A proposta do trabalho era convencer homens e mulheres de baixa escolaridade a usarem preservativo mesmo nas relações de casais. Antes de criarem os textos, as professoras Marilyn Nation e Maria Auxiliadora de Souza saíram a campo para recolher as expressões e conceitos que faziam parte das conversas cotidianas sobre temas como sexualidade, fidelidade e família.
O desenhista José Neves Brandão, autodidata e morador da Pirambu, a maior favela de Fortaleza, passou a ilustrar a situações.
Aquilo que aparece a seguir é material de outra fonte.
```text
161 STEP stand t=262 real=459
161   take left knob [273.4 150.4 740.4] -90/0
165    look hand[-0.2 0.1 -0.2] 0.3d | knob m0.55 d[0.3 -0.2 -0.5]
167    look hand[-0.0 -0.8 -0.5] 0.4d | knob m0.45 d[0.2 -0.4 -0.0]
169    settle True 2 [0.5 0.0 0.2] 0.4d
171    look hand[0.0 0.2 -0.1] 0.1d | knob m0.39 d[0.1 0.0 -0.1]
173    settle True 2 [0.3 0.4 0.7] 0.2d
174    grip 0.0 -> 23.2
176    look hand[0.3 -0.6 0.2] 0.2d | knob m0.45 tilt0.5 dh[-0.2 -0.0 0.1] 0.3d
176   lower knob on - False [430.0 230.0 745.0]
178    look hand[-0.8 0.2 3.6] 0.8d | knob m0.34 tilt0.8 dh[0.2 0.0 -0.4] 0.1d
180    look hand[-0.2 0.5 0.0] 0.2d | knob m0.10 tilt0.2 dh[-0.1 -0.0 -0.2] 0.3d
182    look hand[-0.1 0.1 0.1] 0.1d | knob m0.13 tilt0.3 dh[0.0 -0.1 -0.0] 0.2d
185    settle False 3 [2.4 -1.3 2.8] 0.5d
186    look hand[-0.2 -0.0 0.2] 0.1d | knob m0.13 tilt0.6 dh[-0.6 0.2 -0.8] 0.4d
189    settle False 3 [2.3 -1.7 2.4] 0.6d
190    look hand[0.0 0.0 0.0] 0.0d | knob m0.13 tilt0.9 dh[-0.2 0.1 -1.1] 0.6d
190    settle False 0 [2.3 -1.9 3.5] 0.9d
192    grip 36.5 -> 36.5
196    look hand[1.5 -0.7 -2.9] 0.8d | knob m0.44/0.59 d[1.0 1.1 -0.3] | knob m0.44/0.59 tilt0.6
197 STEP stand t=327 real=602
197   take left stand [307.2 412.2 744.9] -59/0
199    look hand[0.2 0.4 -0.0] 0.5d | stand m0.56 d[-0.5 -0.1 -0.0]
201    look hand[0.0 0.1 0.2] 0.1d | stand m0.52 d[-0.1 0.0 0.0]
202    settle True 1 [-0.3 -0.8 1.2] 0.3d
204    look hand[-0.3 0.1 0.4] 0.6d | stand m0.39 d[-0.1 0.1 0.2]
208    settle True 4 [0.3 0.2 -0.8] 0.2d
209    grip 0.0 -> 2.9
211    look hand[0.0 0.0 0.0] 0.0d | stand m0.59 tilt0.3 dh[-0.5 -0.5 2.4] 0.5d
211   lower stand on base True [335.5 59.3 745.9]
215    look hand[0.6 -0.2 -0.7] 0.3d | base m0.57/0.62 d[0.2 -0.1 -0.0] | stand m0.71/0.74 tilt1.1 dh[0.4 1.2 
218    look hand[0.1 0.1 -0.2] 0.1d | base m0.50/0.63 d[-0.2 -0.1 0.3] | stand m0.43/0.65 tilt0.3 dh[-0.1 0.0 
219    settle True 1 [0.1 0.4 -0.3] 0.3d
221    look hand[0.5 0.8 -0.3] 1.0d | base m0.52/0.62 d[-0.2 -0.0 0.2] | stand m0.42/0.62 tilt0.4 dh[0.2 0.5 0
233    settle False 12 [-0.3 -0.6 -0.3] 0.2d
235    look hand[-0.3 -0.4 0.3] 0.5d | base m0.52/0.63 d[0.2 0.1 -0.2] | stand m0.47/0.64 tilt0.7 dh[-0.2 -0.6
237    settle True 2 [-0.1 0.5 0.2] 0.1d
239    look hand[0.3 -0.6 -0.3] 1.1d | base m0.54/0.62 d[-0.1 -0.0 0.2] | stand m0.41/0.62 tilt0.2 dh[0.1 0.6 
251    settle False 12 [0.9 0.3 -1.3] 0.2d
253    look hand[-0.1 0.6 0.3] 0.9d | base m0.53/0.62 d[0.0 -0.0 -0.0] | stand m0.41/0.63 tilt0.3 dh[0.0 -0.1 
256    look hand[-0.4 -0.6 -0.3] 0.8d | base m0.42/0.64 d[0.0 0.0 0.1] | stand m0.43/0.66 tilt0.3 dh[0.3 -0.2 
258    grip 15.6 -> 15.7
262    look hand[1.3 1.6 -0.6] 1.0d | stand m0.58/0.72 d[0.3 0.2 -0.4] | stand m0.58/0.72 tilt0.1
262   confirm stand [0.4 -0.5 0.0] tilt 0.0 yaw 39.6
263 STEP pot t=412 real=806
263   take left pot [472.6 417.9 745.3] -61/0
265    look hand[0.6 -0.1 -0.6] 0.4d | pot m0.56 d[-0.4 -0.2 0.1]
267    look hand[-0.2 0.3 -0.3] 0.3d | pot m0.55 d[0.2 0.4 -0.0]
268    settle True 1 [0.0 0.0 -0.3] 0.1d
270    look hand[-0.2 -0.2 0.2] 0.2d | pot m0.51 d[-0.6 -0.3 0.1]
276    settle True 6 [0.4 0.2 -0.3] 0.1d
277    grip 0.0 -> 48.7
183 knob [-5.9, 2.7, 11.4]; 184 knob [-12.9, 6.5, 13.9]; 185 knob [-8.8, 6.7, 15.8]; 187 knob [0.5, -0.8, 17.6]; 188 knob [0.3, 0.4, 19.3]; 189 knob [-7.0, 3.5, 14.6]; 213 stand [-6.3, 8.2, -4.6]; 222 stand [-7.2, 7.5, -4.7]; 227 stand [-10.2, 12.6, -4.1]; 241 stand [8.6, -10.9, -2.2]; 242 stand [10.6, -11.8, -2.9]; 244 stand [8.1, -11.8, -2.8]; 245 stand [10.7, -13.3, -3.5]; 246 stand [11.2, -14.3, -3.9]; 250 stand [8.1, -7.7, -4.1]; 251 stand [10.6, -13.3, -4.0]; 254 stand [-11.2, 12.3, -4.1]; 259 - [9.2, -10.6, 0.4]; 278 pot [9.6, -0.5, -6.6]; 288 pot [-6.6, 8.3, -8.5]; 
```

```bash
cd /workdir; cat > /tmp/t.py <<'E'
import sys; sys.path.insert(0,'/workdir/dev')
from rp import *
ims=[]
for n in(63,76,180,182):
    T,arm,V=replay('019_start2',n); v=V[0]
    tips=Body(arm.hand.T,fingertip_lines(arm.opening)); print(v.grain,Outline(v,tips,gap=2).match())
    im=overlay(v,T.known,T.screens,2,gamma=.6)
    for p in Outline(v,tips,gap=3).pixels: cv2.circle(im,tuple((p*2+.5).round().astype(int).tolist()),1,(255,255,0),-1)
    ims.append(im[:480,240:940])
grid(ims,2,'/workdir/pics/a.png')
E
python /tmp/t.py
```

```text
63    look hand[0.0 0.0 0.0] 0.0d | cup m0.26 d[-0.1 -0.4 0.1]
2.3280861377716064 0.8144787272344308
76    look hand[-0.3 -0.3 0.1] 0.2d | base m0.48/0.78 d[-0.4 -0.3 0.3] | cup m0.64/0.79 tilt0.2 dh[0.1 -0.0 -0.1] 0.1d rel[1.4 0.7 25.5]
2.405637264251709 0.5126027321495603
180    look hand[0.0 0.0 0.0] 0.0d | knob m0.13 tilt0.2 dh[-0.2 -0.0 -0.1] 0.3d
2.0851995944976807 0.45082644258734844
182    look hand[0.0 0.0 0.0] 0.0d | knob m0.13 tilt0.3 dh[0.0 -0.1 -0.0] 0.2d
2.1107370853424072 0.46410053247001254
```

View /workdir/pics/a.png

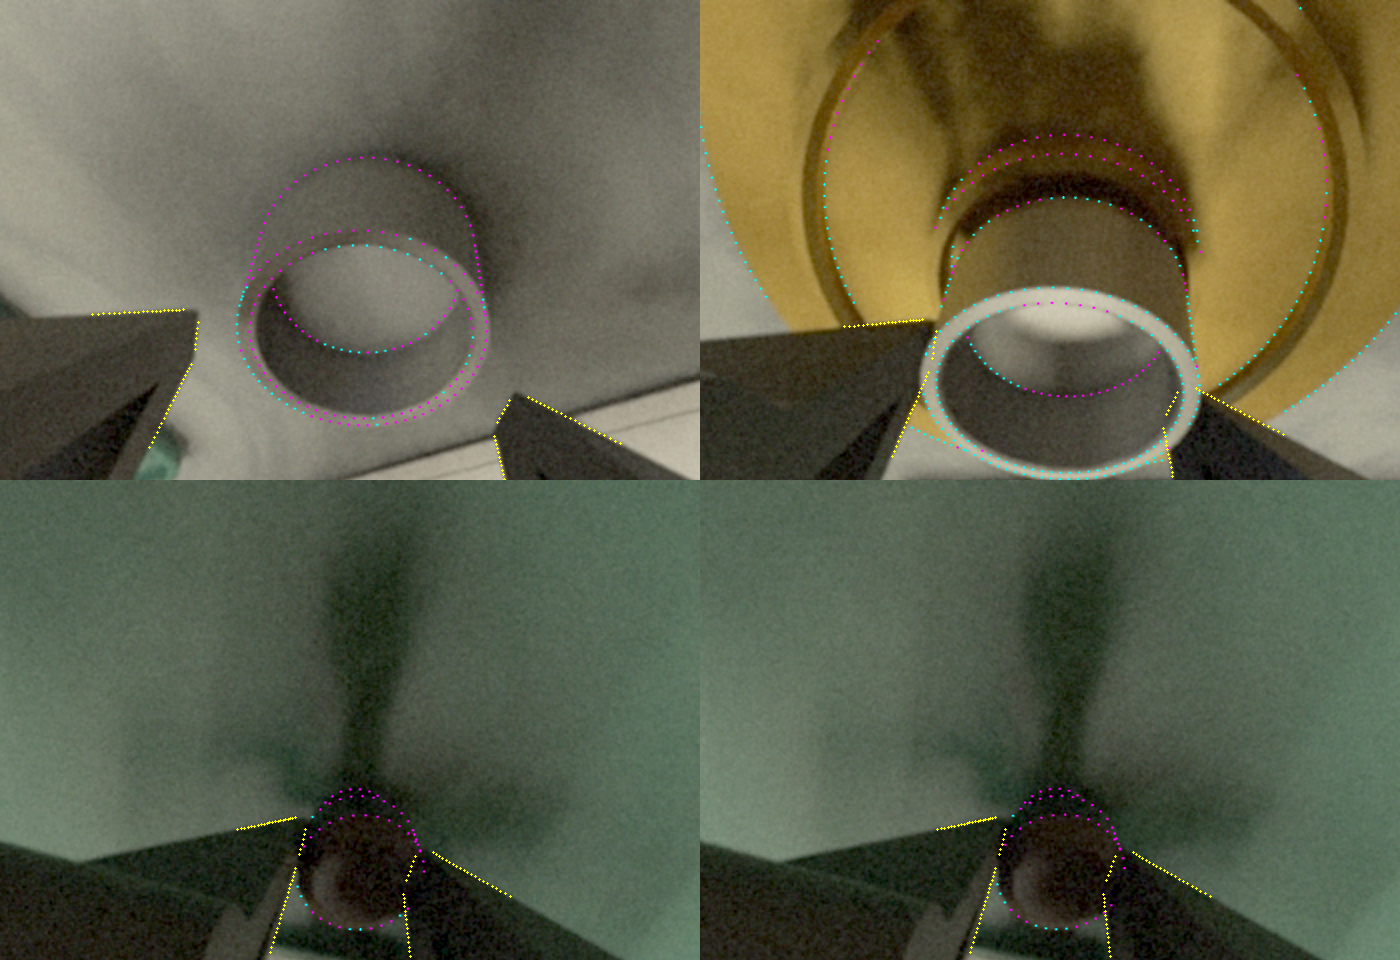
O resultado é um conjunto de 20 painéis cheio de cores onde o "cabra macho" é alertado que mesmo "na terra de Lampião" o "bicho brabo" tem que usar camisinha.
O valente "pulador de cerca" pode não gostar de ouvir, mas fica sabendo que sua santa 'Amélia de casa não só diz amém" e pode estar saindo com outro alguém. Pelo sim, pelo não, é melhor manter a camisinha à mão.
'A matriz (a esposa oficial), nem sempre é santinha. Abençoada com a camisinha, ela faz milagres. Evite a Aids."
Maria Auxiliadora é professora aposentada da Escola de Medicina da Universidade Federal do Ceará. Marilyn é médica antropóloga da faculdade de medicina de Harvard e professora convidada da UFC. As duas dirigem o Instituto Conceitos Culturais. O projeto de prevenção tem o apoio do programa Family Health International.
Os cartazes são levados a reuniões em centros comunitários e locais públicos dos bairros. Apresentado no 1º Congresso Brasileiro de Prevenção das DST-Aids, na semana passada em Salvador, o projeto foi aplaudido. Pedro Chequer, coordenador do Programa Nacional de Aids, disse que pretende de levar a idéia para todos os Estados.
Nos seus contatos com moradores da periferia, as professoras constataram que a "comidinha rápida" não é vista como adultério. E homens e mulheres tendem a esquecer a camisinha. "Descobrimos que o fast food não é infidelidade. Já o jantar formal é."
Duro foi convencer que o "papai e mamãe" também precisa de camisinha e pode ser interessante. A fórmula encontrada pelas duas foi: " A camisinha tempera e dá sabor ao arroz e feijão".
Às mulheres que acreditam estar protegidas porque vigiam seus maridos, a campanha tem um conselho: "Pegando no pé, não lhe protege muié. Preocupe-se com você. Mande a Aids para o pequepê."